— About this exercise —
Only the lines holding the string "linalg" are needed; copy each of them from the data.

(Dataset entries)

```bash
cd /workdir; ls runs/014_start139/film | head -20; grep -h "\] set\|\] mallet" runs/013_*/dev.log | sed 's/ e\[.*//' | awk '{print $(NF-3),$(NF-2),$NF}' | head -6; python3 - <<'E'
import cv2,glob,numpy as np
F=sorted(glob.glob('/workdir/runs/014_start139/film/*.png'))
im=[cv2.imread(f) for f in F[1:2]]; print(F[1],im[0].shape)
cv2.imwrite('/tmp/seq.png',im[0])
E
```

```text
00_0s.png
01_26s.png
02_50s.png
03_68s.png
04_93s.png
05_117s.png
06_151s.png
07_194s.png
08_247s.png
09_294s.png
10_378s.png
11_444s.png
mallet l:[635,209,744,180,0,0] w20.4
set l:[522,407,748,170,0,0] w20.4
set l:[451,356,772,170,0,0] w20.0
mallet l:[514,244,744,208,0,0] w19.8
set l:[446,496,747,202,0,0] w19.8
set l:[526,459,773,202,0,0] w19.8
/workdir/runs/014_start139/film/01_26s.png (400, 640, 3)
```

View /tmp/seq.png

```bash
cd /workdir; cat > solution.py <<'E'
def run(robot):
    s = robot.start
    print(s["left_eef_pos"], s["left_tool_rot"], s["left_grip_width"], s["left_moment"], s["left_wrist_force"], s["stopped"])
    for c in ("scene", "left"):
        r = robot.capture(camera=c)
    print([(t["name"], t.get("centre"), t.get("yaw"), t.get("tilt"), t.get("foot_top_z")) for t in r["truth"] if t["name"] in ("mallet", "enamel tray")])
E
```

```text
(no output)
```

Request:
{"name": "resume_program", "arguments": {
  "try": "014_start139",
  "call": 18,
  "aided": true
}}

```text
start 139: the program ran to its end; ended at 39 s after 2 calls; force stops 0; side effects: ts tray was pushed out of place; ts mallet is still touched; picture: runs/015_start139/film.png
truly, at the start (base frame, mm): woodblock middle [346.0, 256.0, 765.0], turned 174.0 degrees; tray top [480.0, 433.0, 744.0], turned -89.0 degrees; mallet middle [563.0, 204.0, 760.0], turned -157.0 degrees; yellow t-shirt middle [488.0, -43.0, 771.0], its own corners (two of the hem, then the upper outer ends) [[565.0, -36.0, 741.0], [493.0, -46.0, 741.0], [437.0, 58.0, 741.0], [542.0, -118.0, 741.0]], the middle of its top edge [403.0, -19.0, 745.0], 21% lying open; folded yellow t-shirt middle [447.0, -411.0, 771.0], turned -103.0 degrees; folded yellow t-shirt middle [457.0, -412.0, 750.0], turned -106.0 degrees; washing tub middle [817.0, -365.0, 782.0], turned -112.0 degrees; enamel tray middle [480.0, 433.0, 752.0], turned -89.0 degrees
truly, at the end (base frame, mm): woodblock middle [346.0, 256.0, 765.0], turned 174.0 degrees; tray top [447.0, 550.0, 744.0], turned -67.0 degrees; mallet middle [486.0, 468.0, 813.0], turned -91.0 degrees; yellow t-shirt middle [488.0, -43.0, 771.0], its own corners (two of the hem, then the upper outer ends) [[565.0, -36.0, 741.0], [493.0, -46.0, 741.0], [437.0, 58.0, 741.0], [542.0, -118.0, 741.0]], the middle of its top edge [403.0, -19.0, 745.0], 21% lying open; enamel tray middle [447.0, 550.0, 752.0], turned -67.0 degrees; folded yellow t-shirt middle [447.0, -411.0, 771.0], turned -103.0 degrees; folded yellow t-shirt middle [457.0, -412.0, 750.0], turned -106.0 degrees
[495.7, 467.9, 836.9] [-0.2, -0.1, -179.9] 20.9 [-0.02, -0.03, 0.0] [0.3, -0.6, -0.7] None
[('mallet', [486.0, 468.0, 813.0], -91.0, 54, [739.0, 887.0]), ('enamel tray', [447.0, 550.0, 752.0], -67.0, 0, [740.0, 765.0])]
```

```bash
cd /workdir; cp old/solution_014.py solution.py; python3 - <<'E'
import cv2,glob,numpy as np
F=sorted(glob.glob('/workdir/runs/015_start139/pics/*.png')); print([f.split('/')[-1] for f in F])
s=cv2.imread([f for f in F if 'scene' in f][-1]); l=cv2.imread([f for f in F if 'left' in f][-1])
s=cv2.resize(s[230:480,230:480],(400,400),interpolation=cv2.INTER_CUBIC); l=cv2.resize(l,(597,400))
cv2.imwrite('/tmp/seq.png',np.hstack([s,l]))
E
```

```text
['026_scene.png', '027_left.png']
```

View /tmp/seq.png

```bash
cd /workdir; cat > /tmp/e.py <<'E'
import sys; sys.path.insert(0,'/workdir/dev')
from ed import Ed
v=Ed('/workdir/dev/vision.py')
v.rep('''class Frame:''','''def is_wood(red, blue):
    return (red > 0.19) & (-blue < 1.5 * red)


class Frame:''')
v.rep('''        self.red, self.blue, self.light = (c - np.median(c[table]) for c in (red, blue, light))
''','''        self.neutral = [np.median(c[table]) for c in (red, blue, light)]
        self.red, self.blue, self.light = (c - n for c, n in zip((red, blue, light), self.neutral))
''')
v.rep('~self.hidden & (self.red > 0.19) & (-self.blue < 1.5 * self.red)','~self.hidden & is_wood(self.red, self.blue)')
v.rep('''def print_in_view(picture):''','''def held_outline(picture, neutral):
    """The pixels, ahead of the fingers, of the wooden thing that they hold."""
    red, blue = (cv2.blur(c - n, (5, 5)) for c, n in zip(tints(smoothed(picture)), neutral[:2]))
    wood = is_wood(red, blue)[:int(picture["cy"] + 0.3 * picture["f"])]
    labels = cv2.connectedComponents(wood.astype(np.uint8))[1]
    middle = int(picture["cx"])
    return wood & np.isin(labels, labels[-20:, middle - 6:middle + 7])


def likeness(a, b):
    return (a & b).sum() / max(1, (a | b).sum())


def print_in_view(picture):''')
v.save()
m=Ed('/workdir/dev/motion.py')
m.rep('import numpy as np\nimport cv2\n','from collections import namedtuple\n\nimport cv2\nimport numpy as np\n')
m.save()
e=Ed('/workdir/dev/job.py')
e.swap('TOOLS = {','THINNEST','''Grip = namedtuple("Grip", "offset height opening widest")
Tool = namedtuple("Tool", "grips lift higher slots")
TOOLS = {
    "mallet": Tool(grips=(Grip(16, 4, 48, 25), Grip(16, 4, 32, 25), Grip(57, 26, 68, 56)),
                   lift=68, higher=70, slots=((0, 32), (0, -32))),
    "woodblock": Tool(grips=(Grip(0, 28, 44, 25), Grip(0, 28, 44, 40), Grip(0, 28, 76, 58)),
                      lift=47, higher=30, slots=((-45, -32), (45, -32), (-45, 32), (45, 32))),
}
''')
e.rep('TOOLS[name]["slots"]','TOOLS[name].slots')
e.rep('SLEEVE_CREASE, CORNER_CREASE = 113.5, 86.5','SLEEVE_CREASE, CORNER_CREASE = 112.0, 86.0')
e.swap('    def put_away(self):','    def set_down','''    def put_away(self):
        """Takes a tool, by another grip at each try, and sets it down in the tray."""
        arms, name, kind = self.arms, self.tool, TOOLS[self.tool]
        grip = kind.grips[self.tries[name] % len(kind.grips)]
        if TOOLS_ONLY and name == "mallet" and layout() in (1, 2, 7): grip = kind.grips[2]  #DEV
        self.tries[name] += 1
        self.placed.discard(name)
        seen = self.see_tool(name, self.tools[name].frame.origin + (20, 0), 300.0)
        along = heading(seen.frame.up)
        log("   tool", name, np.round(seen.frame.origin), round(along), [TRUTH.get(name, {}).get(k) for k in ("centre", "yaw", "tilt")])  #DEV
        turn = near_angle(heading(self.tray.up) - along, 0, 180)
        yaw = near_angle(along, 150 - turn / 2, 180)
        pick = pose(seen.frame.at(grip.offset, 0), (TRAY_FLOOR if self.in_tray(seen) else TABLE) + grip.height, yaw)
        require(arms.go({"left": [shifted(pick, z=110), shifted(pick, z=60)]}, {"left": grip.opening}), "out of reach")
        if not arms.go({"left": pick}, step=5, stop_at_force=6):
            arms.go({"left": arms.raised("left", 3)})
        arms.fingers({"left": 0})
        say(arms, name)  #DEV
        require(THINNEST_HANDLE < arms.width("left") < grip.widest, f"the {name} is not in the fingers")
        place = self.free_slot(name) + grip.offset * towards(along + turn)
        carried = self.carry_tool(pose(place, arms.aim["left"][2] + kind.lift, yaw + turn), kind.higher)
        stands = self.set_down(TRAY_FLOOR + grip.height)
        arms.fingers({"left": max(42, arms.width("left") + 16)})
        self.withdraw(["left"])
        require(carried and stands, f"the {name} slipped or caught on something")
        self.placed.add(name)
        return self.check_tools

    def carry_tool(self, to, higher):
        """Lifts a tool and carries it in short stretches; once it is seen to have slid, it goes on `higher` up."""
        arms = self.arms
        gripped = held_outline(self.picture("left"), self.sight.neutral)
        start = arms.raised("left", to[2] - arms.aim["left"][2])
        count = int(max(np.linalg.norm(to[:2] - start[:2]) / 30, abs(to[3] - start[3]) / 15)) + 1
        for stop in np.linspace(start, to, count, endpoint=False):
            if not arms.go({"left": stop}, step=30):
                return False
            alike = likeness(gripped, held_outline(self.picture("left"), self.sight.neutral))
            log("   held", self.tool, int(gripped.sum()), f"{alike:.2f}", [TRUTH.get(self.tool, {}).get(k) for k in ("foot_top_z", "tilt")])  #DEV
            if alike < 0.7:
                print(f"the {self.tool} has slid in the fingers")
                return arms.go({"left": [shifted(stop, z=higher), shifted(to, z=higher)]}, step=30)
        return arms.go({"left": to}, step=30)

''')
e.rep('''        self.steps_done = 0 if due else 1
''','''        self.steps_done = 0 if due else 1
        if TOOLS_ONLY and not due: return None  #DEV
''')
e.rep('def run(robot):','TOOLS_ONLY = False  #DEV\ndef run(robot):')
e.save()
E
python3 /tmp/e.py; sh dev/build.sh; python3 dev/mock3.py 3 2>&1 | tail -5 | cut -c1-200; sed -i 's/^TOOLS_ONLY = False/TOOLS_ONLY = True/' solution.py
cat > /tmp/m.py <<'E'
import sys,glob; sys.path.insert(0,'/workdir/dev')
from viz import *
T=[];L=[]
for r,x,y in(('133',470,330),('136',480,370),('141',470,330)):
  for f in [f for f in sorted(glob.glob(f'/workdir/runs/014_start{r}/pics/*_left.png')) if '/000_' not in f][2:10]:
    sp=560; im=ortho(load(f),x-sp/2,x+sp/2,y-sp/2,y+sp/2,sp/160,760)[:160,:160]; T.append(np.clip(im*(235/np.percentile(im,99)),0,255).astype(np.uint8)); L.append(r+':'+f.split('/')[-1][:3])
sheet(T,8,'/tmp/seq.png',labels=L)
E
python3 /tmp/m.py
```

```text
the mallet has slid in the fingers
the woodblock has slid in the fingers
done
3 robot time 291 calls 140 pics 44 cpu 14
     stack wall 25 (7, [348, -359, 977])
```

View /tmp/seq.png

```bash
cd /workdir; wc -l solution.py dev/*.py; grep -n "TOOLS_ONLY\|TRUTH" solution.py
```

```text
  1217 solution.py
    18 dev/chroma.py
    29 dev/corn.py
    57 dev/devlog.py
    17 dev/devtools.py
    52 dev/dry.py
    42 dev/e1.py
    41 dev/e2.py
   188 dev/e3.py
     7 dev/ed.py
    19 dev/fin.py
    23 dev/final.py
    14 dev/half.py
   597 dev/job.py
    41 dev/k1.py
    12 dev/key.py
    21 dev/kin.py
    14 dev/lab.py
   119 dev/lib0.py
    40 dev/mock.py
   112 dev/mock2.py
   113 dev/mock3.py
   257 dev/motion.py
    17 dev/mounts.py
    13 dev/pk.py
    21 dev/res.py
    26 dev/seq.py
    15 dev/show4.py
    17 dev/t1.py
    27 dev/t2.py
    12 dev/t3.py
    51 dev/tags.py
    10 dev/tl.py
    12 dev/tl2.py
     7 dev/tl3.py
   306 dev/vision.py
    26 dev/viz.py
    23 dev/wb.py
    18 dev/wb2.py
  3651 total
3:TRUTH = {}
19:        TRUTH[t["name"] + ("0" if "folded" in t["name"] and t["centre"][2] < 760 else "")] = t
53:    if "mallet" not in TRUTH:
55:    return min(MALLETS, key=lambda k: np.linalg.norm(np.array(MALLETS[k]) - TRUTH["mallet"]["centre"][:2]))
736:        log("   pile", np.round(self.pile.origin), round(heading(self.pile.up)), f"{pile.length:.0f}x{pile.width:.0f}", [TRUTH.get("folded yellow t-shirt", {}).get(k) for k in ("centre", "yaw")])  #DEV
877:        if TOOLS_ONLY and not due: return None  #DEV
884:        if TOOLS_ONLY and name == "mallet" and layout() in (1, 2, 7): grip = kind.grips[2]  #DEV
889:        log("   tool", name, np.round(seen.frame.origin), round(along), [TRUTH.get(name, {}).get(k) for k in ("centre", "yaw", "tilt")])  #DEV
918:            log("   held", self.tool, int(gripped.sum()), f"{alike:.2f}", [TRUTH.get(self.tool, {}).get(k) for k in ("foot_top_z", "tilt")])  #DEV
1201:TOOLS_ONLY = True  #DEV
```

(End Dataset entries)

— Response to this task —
        count = int(max(np.linalg.norm(to[:2] - start[:2]) / 30, abs(to[3] - start[3]) / 15)) + 1
55:    return min(MALLETS, key=lambda k: np.linalg.norm(np.array(MALLETS[k]) - TRUTH["mallet"]["centre"][:2]))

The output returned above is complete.